2. Mendukung Klaim dengan Data dan Bukti Konkret Setiap pernyataan atau klaim keberlanjutan harus didukung oleh data asli, metrik yang terukur, dan bukti yang dapat diandalkan. Menyebutkan angka pasti (misalnya, “penggunaan air berkurang 30%”) membuat klaim jauh lebih kredibel dibandingkan pernyataan yang tidak spesifik. Selain itu, pihak manajemen harus melakukan peninjauan berbasis bukti yang terdokumentasi terhadap semua strategi, target, dan KPI sebelum dipublikasikan.

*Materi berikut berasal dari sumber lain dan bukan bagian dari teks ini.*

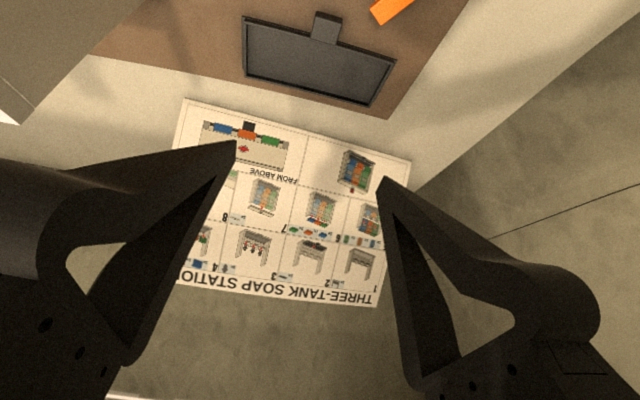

3. Menetapkan Target yang Realistis dan Terarah Perusahaan harus menetapkan target keberlanjutan yang spesifik, dapat diukur, dan selaras dengan standar industri. Lebih bijak untuk menetapkan target yang realistis ketimbang membuat pernyataan aspirasional yang terlalu ambisius dan pada akhirnya sulit diwujudkan. Janji yang tidak memiliki rencana implementasi yang rinci sangat rentan dianggap sebagai greenwashing.
4. Memperkuat Tata Kelola dan Pengawasan Internal (Internal Controls) Keandalan data sangat bergantung pada kontrol internal perusahaan. Perusahaan perlu memperkuat mekanisme tata kelola melalui Internal Credibility-Enhancing Mechanisms (ICEM) seperti sistem pengendalian internal dan pengawasan dari dewan direksi. Lebih lanjut, karakteristik dan peran komite audit serta auditor internal harus dioptimalkan sebagai “watchdog” dan “internal legitimacy guardians” untuk mengevaluasi risiko secara dini dan membatasi kapasitas manajemen dari melakukan manipulasi simbolik pelaporan.
5. Menggunakan Layanan Assurance Pihak Ketiga dan Sertifikasi Langkah paling kuat untuk memvalidasi klaim adalah melalui sertifikasi resmi atau sustainability assurance independen. Audit independen yang teliti akan memastikan bahwa metrik yang digunakan sesuai dengan standar yang diakui secara internasional (seperti GRI atau SASB). Assurance pihak ketiga membantu perusahaan mendeteksi inkonsistensi, kesenjangan data, atau klaim yang melebih-
lebihkan secara dini, sehingga perbedaan antara klaim perusahaan dan realitas operasional di lapangan dapat segera diperbaiki sebelum laporan diterbitkan.
Dengan memadukan transparansi komunikasi, dukungan data yang valid, serta pengawasan internal dan eksternal yang ketat, perusahaan dapat mengomunikasikan pencapaian keberlanjutan mereka secara aman, kredibel, dan bebas dari jebakan greenwashing
Referensi :
- Adi, Y. N., & Wibisono, G. (2025). Pengaruh Komite Audit Dalam Tingkat Greenwashing Pada Pengungkapan Sustainability Report (Studi Empiris Pada Perusahaan Industri Batubara yang Terdaftar di Bursa Efek Indonesia Tahun 2021-2023). ETD Universitas Gadjah Mada.
- Baker McKenzie. (2025). A Practical Guide to Greenwashing for Financial Institutions. Baker & McKenzie LLP.
- BDO USA. (2023). Navigating Challenges in ESG Assurance. BDO USA, LLP.
- KPMG. (2024). Assurance Insights: Risk of greenwashing and greenhushing. KPMG International.
- Nuralam, G., Hartono, Y., & Ginting, Y. L. (2025). Implementasi Environmental, Social, Governance (ESG): Adakah Perubahan Peran Auditor Internal? (Studi pada PT Kaltim Industrial Estate Bontang). Proceeding of National Conference on Accounting & Finance, 7, 196-204.
- Satuplatform. (2024). Greenhushing: Pengertian, Dampak, dan Cara Menghindarinya. Satuplatform.
- Wise Steps Consulting. (2025). Greenwashing dan Greenhushing: Dua Risiko Bagi Bisnis Pariwisata. Wise Steps Consulting.
- Zhou, S., Simnett, R., Waters, A., & Michaelides, M. (Eds.). (2025). AUASB Research Report 13: USYD – Deakin – AUASB Sustainability Assurance Research Workshop. Auditing and Assurance Standards Board (AUASB).